Thomas Hart Benton, "America Today" city and steelmaking panels
Anti-urbanism, in part was a reaction to rapid industrialization and the subsequent influx of Catholic and Jewish immigrants to our shores, demonized cities as centers of sin and crime, corruption and radicalism, poverty and wage slavery.  Thomas Hart Benton’s century-old 10-panel mural “America Today,” for example, depicts burlesque dancers, subway muggers, and bloodthirsty fans at a prizefight as well as muscular, overworked steelworkers tending ladles of molten steel and guiding red hot ingots along an assembly line.   
Allison Schuette wrote this poem based on 1907 stereographs depicting the construction of Gary Works and found in “Gary: A Pictorial History”:
    The scale of the enterprise is immense. 
I fear it cannot be communicated; it must be experienced. 

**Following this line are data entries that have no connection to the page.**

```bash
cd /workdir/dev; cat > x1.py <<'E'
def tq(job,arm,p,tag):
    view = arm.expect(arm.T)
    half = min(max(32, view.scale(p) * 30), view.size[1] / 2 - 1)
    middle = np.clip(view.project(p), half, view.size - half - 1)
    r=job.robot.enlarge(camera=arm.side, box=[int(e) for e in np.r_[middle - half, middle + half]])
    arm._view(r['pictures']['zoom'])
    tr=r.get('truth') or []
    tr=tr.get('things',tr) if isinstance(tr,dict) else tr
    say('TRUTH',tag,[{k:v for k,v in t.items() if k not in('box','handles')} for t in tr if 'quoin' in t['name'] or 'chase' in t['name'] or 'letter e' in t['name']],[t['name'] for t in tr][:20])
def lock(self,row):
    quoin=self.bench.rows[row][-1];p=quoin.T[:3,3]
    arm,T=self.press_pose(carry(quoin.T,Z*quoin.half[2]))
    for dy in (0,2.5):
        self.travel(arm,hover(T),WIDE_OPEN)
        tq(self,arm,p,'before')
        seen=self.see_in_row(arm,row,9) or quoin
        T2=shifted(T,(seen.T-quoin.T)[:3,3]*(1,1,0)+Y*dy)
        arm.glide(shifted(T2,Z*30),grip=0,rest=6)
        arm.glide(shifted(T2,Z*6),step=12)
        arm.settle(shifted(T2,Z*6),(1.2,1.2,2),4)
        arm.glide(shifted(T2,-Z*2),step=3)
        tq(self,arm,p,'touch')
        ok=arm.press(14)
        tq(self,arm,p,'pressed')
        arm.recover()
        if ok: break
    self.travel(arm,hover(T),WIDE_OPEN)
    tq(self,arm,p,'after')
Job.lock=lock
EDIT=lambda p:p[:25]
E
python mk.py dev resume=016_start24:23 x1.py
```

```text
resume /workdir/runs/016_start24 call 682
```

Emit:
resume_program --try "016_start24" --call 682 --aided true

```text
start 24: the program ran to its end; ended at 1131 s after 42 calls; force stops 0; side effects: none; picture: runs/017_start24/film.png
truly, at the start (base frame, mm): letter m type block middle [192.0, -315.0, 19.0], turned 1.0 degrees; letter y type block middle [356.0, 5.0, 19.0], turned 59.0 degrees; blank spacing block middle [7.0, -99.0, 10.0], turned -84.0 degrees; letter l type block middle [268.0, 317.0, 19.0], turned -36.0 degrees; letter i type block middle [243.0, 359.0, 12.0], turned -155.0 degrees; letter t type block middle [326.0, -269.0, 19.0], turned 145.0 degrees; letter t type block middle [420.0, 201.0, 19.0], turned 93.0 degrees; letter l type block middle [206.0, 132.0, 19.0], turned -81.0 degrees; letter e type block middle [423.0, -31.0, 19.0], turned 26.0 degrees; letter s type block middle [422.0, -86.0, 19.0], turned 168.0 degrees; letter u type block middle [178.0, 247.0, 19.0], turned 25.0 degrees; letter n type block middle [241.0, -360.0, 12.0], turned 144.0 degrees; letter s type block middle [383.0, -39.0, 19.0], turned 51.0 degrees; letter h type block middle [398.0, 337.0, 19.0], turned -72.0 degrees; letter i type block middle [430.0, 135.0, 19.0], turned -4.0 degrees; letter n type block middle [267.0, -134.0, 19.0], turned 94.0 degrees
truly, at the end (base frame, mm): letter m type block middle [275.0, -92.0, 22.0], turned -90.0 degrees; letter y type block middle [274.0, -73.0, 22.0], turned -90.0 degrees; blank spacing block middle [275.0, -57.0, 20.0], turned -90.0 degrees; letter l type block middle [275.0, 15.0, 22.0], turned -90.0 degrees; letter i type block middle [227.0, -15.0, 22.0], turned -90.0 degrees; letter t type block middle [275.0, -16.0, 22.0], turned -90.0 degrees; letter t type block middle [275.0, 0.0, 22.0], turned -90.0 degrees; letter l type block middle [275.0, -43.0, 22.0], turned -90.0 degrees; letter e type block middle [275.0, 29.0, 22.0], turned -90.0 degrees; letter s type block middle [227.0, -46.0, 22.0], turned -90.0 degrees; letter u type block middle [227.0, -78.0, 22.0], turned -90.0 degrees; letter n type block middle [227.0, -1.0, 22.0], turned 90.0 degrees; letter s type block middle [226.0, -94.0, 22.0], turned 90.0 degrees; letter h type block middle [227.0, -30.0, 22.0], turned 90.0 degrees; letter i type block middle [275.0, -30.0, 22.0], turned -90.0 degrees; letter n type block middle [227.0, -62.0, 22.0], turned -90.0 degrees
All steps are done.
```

The historians’ illustrated history introduces the scope: 
the ragged landscape of dunes and the marshy swamps not yet dredged;
the size of the labor force, the conditions under which they labored 
(snakes, yellow jackets, hornets and dune fleas); 
the clearing of the land, grading of the land, 
digging of the land, constructing upon the land; 
the relocation of the Grand Calumet River 1000 miles south of its original bed; 
the immensity of the machines and the scaffolding, 
dwarfing the size of any labor force, exposing us for the ants we are. 
But scope is to scale as smell is to taste, 
a whiff of what is to come if you are allowed to eat at the table. 
Which makes the stereographs all the more tantalizing. 
Printed on the historians’ page, they tease but refuse to do their job. 
The unified, three-dimensional world split, duplicated, flattened. 
Not one set of foundations for the traveling cranes, but two. 
Not one array of the great blast furnaces, but two.
Not one crew of workers unloading the long steel beams for the open hearth mill, but two. 
Not one length of the machine shop interior under construction, but two. 
Duplication draws the mind to the surface, to comparison and contrast, right and left. 
The stereographs confirm the eagerness of the industrial age, 
the enthusiastic ego, multiplying the moment to drive the point home. 
Look, look. Look at what we’ve done. But all I can do is look.
I cannot see, as Oliver Wendell Holmes did, the “scraggy branches of a tree”
running out at me “as if they would scratch our eyes out.”
The present refuses me complete access to the past. 
When I ask, it says, the stereoscope has been packed away
     and no one remembers where to find it. 
Nobel laureate in literature Toni Morrison died at age 88.  She once said, “If there is a book that you want to read but it hasn’t been written yet, you must be the one to write it.”  She was born in the steel town of Lorain, Ohio. At the age of two she was inside a house that the landlord set on fire because her family could not afford to pay the rent.  Her parents laughed at the fool and moved on. Thus, Morrison learned early that, in her words, “You wanna fly, you got to give up the shit that weighs you down.”  Morrison was a 2016 recipient of Presidential Medal of Freedom. Her novel “Jazz” (1992), set in Harlem during the 1920s, deals with a married salesman, Joe Trace, murdering Dorcas, his young lover whose corpse Joe’s wife Violet (“Violent”) assaults with a knife at the funeral. Danger and excitement stimulation all the senses: that was Harlem during its Renaissance.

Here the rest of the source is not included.